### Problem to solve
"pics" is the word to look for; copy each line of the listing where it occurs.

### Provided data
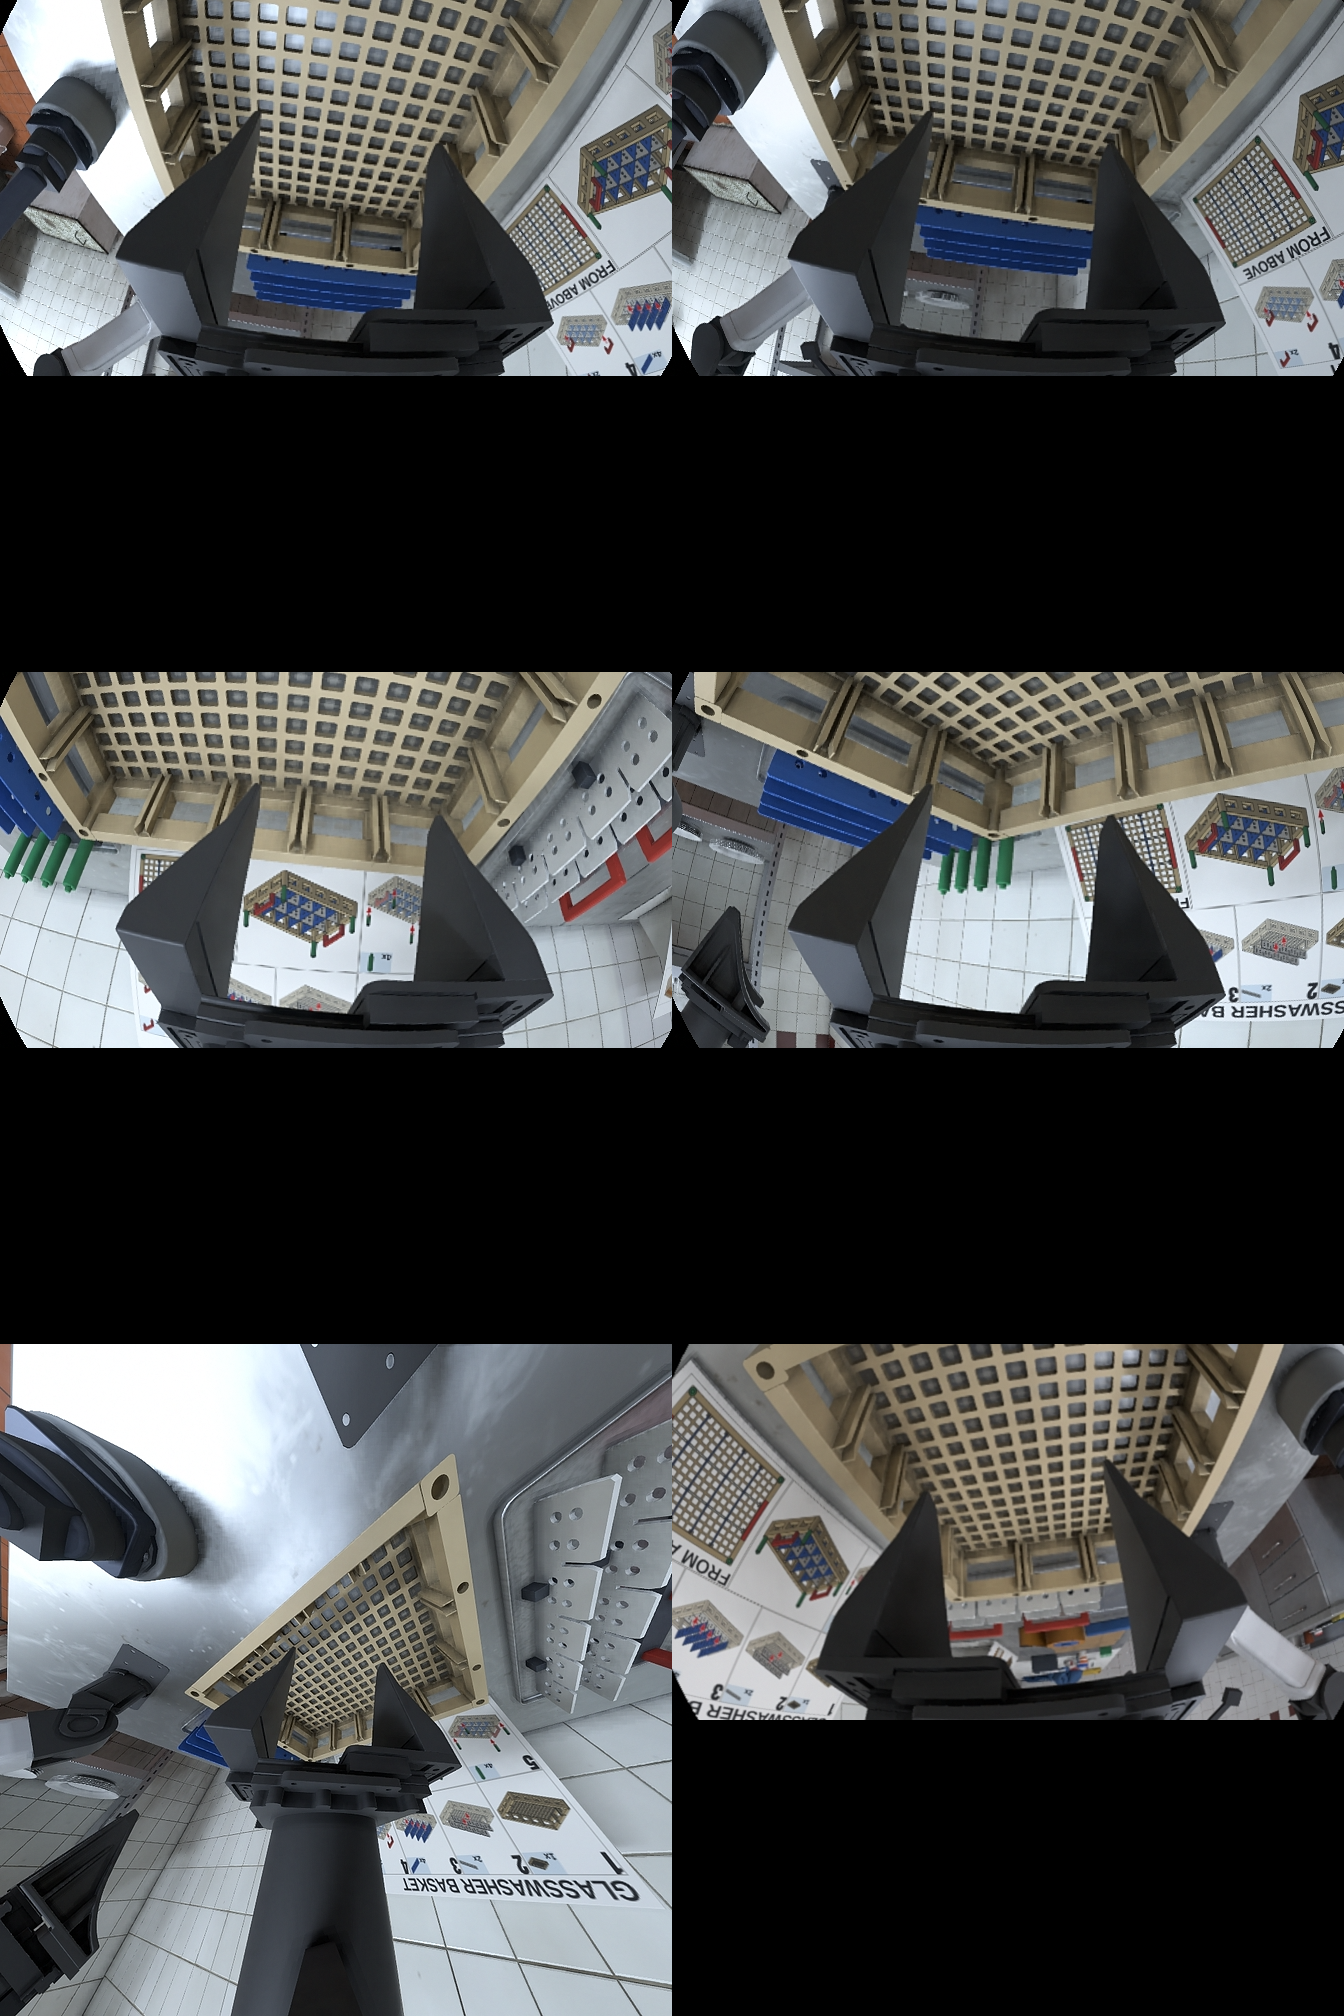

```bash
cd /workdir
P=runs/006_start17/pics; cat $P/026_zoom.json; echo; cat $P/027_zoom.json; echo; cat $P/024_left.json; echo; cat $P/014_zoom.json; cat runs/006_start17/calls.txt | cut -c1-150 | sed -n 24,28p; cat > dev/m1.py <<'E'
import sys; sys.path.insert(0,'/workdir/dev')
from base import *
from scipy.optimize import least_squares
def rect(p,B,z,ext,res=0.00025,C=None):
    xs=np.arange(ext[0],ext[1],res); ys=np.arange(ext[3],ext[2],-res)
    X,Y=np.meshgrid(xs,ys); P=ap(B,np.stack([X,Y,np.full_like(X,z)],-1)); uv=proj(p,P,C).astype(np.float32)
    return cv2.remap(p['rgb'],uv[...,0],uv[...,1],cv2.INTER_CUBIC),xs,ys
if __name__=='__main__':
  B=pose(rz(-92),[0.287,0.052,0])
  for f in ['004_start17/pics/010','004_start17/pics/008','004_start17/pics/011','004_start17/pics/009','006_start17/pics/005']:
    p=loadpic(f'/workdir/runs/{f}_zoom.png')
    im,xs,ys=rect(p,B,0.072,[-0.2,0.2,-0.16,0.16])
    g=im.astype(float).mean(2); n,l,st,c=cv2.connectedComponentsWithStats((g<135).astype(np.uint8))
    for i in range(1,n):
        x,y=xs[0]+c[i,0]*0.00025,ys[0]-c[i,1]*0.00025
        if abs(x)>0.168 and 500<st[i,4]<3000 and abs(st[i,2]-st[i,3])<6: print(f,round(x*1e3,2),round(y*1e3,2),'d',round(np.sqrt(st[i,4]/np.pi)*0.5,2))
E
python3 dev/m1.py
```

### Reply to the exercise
P=runs/006_start17/pics; cat $P/026_zoom.json; echo; cat $P/027_zoom.json; echo; cat $P/024_left.json; echo; cat $P/014_zoom.json; cat runs/006_start17/calls.txt | cut -c1-150 | sed -n 24,28p; cat > dev/m1.py <<'E'
  for f in ['004_start17/pics/010','004_start17/pics/008','004_start17/pics/011','004_start17/pics/009','006_start17/pics/005']:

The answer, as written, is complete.